During the first half of the 20th century, at least in the German speaking countries, operetta ranked on a par with opera. Tauber’s career evolved to include both genres. His links with the Hungarian composer Franz Lehár, at that time the undisputed doyen of Viennese light opera, came about when the singer rescued a failing Paganini. Tauber went on to create a number of roles in Lehár’s subsequent works. During this 1920s period Tauber’s appearances in London and on screen in a number of operetta style works won English hearts. As a consequence even what might be termed non-classical households had a clutch of his 78s. Those of a more classical bent were happy to consider Tauber as equal to Gigli, Schipa and McCormack. This Naxos CD, more than many other LP and 78s transcriptions I have heard, indicates why. Restoration engineer Ward Marston’s efforts enable the listener, particularly in the extracts derived from the electrical recording process, to hear Tauber’s sweetness of timbre and evenness of vocal production. These qualities are allied to good diction and exemplary musicianship. Only in respect of the transposed Vilja-Lied (tr. 13) do I find any lapse in judgement and where Tauber’s natural movement into the head voice is strained. Others may find the German translation of the songs from Friml’s Rose Marie (trs. 18-19) take something away from the natural flow of the music.
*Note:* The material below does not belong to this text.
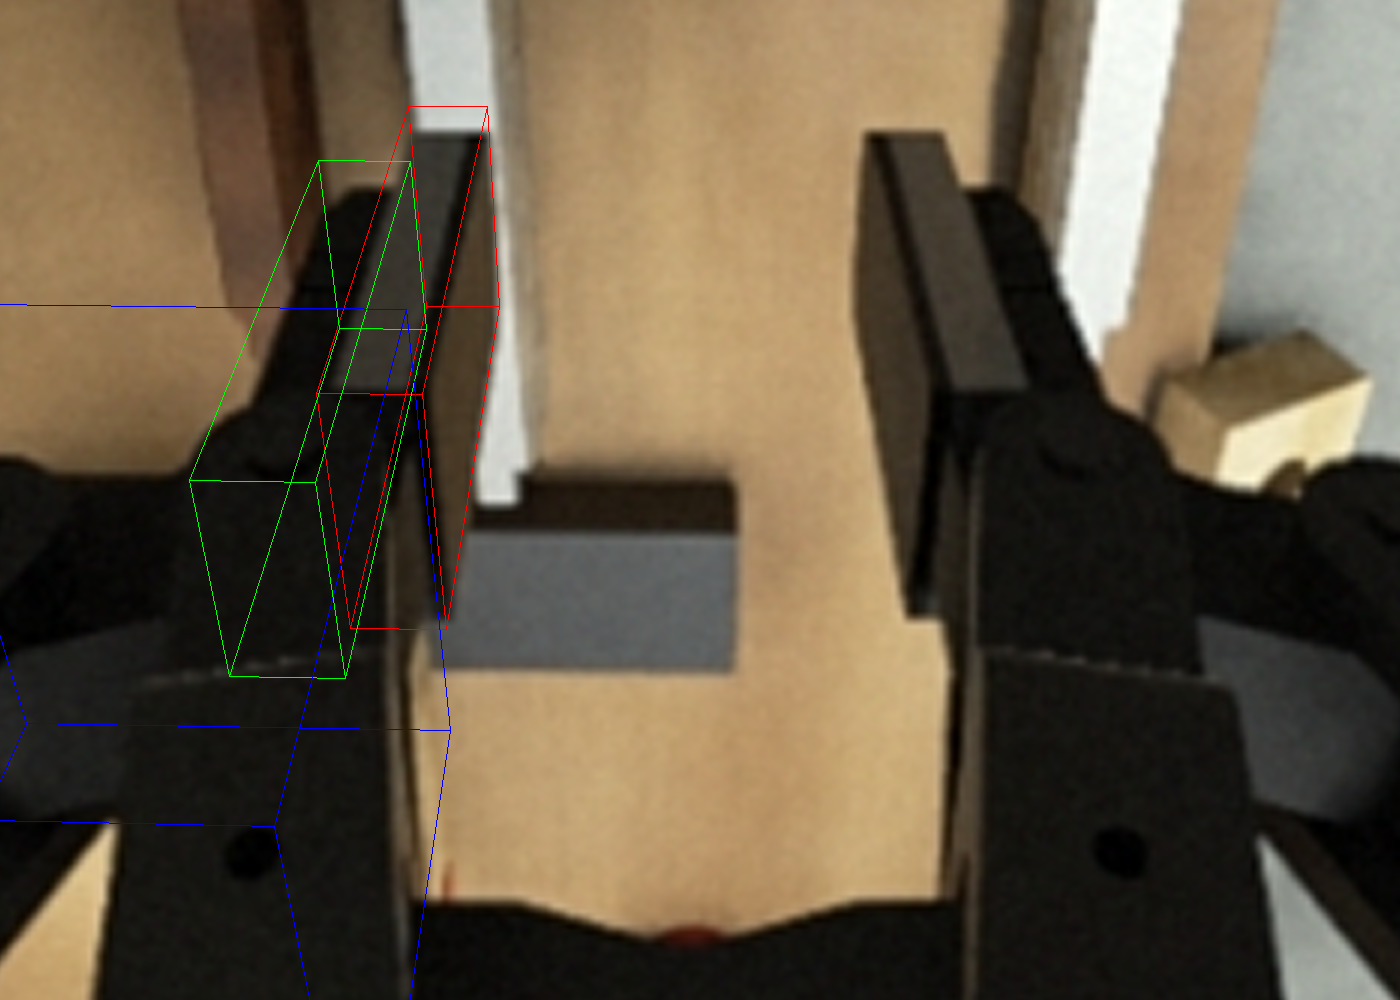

Whatever these limitations they are more than compensated for by the sheer brio of the Act 2 extracts from Die Fledermaus (trs. 21-22) featuring the formidable talents of Lotte Lehmann and Karin Branzell, amongst others, all of whom perfectly complement Tauber’s artistry.

Minor reservations apart, this CD is a very fine representation of the operetta repertoire of a singer who entered the hearts and households of many Britons in the 1930s and the dark days that followed. I have no hesitation in recommending it.